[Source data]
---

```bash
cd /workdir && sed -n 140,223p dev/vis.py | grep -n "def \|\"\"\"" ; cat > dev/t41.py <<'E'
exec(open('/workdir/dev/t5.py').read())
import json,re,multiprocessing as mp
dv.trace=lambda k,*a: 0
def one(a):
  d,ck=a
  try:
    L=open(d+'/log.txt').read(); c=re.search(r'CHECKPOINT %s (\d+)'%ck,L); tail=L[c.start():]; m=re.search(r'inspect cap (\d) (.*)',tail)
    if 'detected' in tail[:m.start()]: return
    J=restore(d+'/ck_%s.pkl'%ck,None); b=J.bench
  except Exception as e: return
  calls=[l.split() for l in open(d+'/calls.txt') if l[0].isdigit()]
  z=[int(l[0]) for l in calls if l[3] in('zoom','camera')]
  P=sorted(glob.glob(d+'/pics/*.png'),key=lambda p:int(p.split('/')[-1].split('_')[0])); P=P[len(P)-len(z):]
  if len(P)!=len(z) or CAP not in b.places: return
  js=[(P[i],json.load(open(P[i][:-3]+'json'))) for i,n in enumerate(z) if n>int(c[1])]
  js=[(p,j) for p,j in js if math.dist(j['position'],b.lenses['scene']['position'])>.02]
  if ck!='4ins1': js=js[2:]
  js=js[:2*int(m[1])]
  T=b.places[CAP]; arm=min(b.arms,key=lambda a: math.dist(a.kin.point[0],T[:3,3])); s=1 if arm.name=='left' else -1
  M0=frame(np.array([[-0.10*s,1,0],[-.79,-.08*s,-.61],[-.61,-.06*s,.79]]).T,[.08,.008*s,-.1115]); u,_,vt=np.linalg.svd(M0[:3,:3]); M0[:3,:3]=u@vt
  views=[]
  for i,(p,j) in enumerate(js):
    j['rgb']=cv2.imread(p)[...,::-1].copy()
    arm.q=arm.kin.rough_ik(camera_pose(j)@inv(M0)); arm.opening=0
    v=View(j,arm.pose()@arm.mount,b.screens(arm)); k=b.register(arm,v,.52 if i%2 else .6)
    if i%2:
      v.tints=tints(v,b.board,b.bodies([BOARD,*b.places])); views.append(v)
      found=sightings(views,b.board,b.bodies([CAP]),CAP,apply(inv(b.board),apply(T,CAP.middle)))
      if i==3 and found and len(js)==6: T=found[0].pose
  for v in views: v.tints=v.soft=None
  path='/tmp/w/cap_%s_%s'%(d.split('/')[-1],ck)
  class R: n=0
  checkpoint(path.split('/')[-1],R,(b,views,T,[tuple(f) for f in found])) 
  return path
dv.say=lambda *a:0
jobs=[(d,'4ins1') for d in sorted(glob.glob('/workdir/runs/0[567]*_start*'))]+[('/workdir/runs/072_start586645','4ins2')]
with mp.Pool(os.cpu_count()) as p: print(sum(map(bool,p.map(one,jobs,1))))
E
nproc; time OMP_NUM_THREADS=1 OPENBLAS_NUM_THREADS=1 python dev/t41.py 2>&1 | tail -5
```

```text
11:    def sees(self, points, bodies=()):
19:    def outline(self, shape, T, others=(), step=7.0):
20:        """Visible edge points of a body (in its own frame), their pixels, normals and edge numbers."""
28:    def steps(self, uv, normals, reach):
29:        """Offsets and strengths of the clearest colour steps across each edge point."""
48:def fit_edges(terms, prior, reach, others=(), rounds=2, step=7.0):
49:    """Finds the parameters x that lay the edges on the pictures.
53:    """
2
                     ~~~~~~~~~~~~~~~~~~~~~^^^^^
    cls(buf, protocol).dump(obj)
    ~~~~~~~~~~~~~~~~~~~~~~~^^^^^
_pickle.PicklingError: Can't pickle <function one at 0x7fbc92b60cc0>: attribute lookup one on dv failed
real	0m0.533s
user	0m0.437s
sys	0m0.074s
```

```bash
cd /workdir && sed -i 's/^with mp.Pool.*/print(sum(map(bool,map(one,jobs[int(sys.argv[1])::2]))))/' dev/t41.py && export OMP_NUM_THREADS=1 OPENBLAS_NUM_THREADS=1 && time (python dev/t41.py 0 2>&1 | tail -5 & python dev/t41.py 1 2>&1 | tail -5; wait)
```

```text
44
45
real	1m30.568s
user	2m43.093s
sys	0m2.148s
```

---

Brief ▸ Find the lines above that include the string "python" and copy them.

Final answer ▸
nproc; time OMP_NUM_THREADS=1 OPENBLAS_NUM_THREADS=1 python dev/t41.py 2>&1 | tail -5
cd /workdir && sed -i 's/^with mp.Pool.*/print(sum(map(bool,map(one,jobs[int(sys.argv[1])::2]))))/' dev/t41.py && export OMP_NUM_THREADS=1 OPENBLAS_NUM_THREADS=1 && time (python dev/t41.py 0 2>&1 | tail -5 & python dev/t41.py 1 2>&1 | tail -5; wait)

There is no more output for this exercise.